New York Times'a göre, NASA bilim adamları astronot Scott Kelly'yi dünyadaki ikiz kardeşi Mark Kelly ile karşılaştırdı. Vücudunun çok değiştiğini buldum. Scott uzay araştırmalarıyla ilgileniyor çünkü ikiz kardeşi Mark aynı zamanda bir NASA astronotu. İki kişiyi önemli ölçüde farklı ortamlara yerleştirmek ve bir yıl sonra karşılaştırmak, insan vücudunun uzaydaki durumunu anlamak için eşsiz bir fırsat sunuyor. Astronot Scott'ın, kendisi hakkında veri toplamak için Uluslararası Uzay İstasyonu uzay aracıyla 340 gün boyunca Dünya'nın etrafında uçtuğu söyleniyor. Kolundan kan alır, kendi idrarını toplar, hafızasını ve tepki hızını test etmek için bilgisayar oyunları oynar ve gözlerinin durumunu ölçer.
Cuma günü, 55 yaşındaki Scott, üç yıl sonra Dünya'ya döndü ve NASA araştırmacıları, vücudunun yörüngesinde muazzam değişikliklere uğradığını bildirdi. Bazı hücrelerinin DNA'sında mutasyonlar vardı. Bağışıklık sistemi birçok yeni sinyal üretti. Mikrobiyomunda yeni bakteri türleri de var. Bu biyolojik değişikliklerin çoğu zararsız görünüyordu ve Dünya'ya döndükten sonra ortadan kayboldu. Ancak genetik mutasyonlar ve dönüşünden sonra bilişsel test puanlarındaki düşüş gibi diğer değişiklikler bilim adamlarının dikkatini çekti. NASA, ikizleri karşılaştırarak, Scott'ın görevi sırasında yaşadığı değişiklikleri daha iyi anlamayı umuyor.

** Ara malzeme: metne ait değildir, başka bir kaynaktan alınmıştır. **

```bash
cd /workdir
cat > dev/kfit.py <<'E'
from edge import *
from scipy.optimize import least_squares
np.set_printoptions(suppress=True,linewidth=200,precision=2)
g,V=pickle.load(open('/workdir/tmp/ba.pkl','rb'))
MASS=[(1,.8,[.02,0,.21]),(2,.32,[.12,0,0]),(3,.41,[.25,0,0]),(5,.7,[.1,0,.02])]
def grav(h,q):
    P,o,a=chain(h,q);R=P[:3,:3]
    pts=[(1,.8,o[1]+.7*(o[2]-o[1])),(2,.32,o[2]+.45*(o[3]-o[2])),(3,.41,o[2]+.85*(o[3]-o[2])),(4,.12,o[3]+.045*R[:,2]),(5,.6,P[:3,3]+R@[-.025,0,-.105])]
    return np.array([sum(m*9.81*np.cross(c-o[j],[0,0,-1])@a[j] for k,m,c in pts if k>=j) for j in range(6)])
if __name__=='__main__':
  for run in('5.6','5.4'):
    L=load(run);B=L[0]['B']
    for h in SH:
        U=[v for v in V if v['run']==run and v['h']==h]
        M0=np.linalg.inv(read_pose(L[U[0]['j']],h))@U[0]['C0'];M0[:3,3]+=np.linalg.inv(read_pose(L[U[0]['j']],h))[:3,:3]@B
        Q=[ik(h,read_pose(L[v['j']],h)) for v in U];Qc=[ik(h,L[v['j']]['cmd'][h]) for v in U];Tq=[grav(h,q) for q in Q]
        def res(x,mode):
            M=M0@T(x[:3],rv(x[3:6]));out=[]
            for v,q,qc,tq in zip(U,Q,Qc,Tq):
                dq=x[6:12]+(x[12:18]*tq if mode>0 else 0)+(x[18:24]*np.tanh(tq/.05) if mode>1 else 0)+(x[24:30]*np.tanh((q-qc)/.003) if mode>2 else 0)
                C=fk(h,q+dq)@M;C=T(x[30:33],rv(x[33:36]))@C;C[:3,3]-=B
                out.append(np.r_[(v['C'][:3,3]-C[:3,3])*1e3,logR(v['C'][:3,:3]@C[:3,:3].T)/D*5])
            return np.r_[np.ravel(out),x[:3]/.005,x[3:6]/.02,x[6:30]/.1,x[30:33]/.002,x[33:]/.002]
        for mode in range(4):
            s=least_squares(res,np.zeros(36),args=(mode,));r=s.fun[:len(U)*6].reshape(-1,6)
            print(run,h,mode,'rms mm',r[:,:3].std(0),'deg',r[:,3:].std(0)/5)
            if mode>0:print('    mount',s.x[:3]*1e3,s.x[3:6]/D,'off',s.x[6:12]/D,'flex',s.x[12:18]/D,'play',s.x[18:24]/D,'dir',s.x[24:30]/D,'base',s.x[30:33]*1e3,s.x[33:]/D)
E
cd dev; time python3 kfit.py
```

Bilim adamları nihayet birçok yönden Scott'ın değişikliklerinin, yalnızca altı aydır uzay istasyonunda bulunan bir astronottan daha az olmadığını keşfettiler. Sonunda, biyolojik değişim hızı yavaşladı, bu da insan vücudunun uzayda yeni bir dengeye ulaşmış olabileceğini gösteriyor. Ancak Scott'ın vücudu da bazı şaşırtıcı değişikliklere uğradı.
Bailey, kromozom bozulmasını önlemek için kromozomların uçlarında bulunan, DNA'sının telomer adı verilen özel bir bölümünü inceledi. Yaşla birlikte telomerler kısalacak ve kısalacaktır. Radyasyon veya kirlilik gibi bazı stresler, telomerleri normalden daha hızlı giyerek yaşlanmayı hızlandırabilir. Bay Scott'un yılda ortalama 48 kat daha fazla radyasyon aldığından bahsetmiyorum bile.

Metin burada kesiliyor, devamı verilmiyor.